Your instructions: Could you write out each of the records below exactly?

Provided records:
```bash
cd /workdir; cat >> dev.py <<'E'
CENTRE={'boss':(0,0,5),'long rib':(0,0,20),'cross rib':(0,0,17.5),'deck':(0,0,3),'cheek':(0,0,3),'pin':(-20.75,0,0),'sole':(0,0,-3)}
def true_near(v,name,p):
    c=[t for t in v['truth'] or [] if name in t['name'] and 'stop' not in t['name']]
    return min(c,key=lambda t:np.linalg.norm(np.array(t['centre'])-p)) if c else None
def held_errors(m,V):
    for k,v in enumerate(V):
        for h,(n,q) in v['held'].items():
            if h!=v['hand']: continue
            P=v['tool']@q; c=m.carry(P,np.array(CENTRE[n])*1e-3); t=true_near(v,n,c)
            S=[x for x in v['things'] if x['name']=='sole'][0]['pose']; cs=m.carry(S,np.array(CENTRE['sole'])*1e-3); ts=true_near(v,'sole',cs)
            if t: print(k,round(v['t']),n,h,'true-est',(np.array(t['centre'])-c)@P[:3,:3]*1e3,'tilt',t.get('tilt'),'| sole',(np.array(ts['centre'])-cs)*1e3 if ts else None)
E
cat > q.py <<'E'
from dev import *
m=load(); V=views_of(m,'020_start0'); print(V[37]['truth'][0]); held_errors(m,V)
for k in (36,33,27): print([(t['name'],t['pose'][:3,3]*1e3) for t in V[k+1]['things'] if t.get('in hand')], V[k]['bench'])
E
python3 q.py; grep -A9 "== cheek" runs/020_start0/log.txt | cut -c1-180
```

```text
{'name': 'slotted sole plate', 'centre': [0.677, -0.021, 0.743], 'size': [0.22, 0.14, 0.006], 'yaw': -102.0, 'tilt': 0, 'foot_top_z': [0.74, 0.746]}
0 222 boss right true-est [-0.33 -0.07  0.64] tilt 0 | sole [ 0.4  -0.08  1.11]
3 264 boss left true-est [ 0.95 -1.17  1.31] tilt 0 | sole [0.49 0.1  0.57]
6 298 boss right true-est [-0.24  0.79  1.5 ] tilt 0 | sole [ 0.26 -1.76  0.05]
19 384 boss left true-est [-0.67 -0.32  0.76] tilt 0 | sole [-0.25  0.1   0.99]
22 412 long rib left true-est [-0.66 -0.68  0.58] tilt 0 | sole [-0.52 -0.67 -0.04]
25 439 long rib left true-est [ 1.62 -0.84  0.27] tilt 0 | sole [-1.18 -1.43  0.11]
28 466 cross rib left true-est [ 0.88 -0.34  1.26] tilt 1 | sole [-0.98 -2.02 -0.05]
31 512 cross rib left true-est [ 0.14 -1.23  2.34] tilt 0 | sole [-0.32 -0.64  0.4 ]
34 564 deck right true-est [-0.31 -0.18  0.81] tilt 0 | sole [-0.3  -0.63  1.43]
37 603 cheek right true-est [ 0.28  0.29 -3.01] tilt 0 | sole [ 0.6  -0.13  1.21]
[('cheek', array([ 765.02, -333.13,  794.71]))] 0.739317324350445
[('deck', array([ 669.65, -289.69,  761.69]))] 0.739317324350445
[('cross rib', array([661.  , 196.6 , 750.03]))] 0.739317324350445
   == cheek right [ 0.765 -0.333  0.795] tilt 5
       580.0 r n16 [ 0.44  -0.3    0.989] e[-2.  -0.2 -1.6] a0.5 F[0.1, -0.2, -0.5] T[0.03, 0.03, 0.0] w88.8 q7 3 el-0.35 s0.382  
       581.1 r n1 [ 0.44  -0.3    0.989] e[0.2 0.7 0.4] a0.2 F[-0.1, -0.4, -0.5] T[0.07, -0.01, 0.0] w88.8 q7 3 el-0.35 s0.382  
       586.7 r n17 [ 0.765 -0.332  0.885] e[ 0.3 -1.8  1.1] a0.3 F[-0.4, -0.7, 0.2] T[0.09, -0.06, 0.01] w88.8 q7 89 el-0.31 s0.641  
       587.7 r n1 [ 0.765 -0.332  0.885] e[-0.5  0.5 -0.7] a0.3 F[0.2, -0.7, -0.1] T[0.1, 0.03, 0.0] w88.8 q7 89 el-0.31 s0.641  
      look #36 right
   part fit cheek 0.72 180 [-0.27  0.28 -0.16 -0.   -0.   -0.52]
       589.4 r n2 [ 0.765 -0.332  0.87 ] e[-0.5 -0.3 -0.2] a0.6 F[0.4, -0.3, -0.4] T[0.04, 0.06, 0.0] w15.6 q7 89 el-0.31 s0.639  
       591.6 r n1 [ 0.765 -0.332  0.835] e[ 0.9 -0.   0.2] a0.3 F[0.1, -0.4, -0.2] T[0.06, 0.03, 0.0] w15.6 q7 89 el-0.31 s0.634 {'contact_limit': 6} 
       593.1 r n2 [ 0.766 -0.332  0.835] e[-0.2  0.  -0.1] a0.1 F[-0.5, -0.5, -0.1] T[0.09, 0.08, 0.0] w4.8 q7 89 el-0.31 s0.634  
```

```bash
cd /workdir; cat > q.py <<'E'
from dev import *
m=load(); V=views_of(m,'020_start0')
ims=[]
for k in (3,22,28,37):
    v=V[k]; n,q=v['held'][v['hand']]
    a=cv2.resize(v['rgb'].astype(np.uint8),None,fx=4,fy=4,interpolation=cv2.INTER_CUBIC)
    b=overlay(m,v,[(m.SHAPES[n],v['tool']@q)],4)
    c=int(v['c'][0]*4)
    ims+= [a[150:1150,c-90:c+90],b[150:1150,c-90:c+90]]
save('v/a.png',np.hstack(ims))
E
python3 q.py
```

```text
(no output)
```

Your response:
```bash
cd /workdir; cat >> dev.py <<'E'
CENTRE={'boss':(0,0,5),'long rib':(0,0,20),'cross rib':(0,0,17.5),'deck':(0,0,3),'cheek':(0,0,3),'pin':(-20.75,0,0),'sole':(0,0,-3)}
def true_near(v,name,p):
    c=[t for t in v['truth'] or [] if name in t['name'] and 'stop' not in t['name']]
    return min(c,key=lambda t:np.linalg.norm(np.array(t['centre'])-p)) if c else None
def held_errors(m,V):
    for k,v in enumerate(V):
        for h,(n,q) in v['held'].items():
            if h!=v['hand']: continue
            P=v['tool']@q; c=m.carry(P,np.array(CENTRE[n])*1e-3); t=true_near(v,n,c)
            S=[x for x in v['things'] if x['name']=='sole'][0]['pose']; cs=m.carry(S,np.array(CENTRE['sole'])*1e-3); ts=true_near(v,'sole',cs)
            if t: print(k,round(v['t']),n,h,'true-est',(np.array(t['centre'])-c)@P[:3,:3]*1e3,'tilt',t.get('tilt'),'| sole',(np.array(ts['centre'])-cs)*1e3 if ts else None)
E
cat > q.py <<'E'
from dev import *
m=load(); V=views_of(m,'020_start0'); print(V[37]['truth'][0]); held_errors(m,V)
for k in (36,33,27): print([(t['name'],t['pose'][:3,3]*1e3) for t in V[k+1]['things'] if t.get('in hand')], V[k]['bench'])
E
python3 q.py; grep -A9 "== cheek" runs/020_start0/log.txt | cut -c1-180
```

```text
{'name': 'slotted sole plate', 'centre': [0.677, -0.021, 0.743], 'size': [0.22, 0.14, 0.006], 'yaw': -102.0, 'tilt': 0, 'foot_top_z': [0.74, 0.746]}
0 222 boss right true-est [-0.33 -0.07  0.64] tilt 0 | sole [ 0.4  -0.08  1.11]
3 264 boss left true-est [ 0.95 -1.17  1.31] tilt 0 | sole [0.49 0.1  0.57]
6 298 boss right true-est [-0.24  0.79  1.5 ] tilt 0 | sole [ 0.26 -1.76  0.05]
19 384 boss left true-est [-0.67 -0.32  0.76] tilt 0 | sole [-0.25  0.1   0.99]
22 412 long rib left true-est [-0.66 -0.68  0.58] tilt 0 | sole [-0.52 -0.67 -0.04]
25 439 long rib left true-est [ 1.62 -0.84  0.27] tilt 0 | sole [-1.18 -1.43  0.11]
28 466 cross rib left true-est [ 0.88 -0.34  1.26] tilt 1 | sole [-0.98 -2.02 -0.05]
31 512 cross rib left true-est [ 0.14 -1.23  2.34] tilt 0 | sole [-0.32 -0.64  0.4 ]
34 564 deck right true-est [-0.31 -0.18  0.81] tilt 0 | sole [-0.3  -0.63  1.43]
37 603 cheek right true-est [ 0.28  0.29 -3.01] tilt 0 | sole [ 0.6  -0.13  1.21]
[('cheek', array([ 765.02, -333.13,  794.71]))] 0.739317324350445
[('deck', array([ 669.65, -289.69,  761.69]))] 0.739317324350445
[('cross rib', array([661.  , 196.6 , 750.03]))] 0.739317324350445
   == cheek right [ 0.765 -0.333  0.795] tilt 5
       580.0 r n16 [ 0.44  -0.3    0.989] e[-2.  -0.2 -1.6] a0.5 F[0.1, -0.2, -0.5] T[0.03, 0.03, 0.0] w88.8 q7 3 el-0.35 s0.382  
       581.1 r n1 [ 0.44  -0.3    0.989] e[0.2 0.7 0.4] a0.2 F[-0.1, -0.4, -0.5] T[0.07, -0.01, 0.0] w88.8 q7 3 el-0.35 s0.382  
       586.7 r n17 [ 0.765 -0.332  0.885] e[ 0.3 -1.8  1.1] a0.3 F[-0.4, -0.7, 0.2] T[0.09, -0.06, 0.01] w88.8 q7 89 el-0.31 s0.641  
       587.7 r n1 [ 0.765 -0.332  0.885] e[-0.5  0.5 -0.7] a0.3 F[0.2, -0.7, -0.1] T[0.1, 0.03, 0.0] w88.8 q7 89 el-0.31 s0.641  
      look #36 right
   part fit cheek 0.72 180 [-0.27  0.28 -0.16 -0.   -0.   -0.52]
       589.4 r n2 [ 0.765 -0.332  0.87 ] e[-0.5 -0.3 -0.2] a0.6 F[0.4, -0.3, -0.4] T[0.04, 0.06, 0.0] w15.6 q7 89 el-0.31 s0.639  
       591.6 r n1 [ 0.765 -0.332  0.835] e[ 0.9 -0.   0.2] a0.3 F[0.1, -0.4, -0.2] T[0.06, 0.03, 0.0] w15.6 q7 89 el-0.31 s0.634 {'contact_limit': 6} 
       593.1 r n2 [ 0.766 -0.332  0.835] e[-0.2  0.  -0.1] a0.1 F[-0.5, -0.5, -0.1] T[0.09, 0.08, 0.0] w4.8 q7 89 el-0.31 s0.634  
```

```bash
cd /workdir; cat > q.py <<'E'
from dev import *
m=load(); V=views_of(m,'020_start0')
ims=[]
for k in (3,22,28,37):
    v=V[k]; n,q=v['held'][v['hand']]
    a=cv2.resize(v['rgb'].astype(np.uint8),None,fx=4,fy=4,interpolation=cv2.INTER_CUBIC)
    b=overlay(m,v,[(m.SHAPES[n],v['tool']@q)],4)
    c=int(v['c'][0]*4)
    ims+= [a[150:1150,c-90:c+90],b[150:1150,c-90:c+90]]
save('v/a.png',np.hstack(ims))
E
python3 q.py
```

```text
(no output)
```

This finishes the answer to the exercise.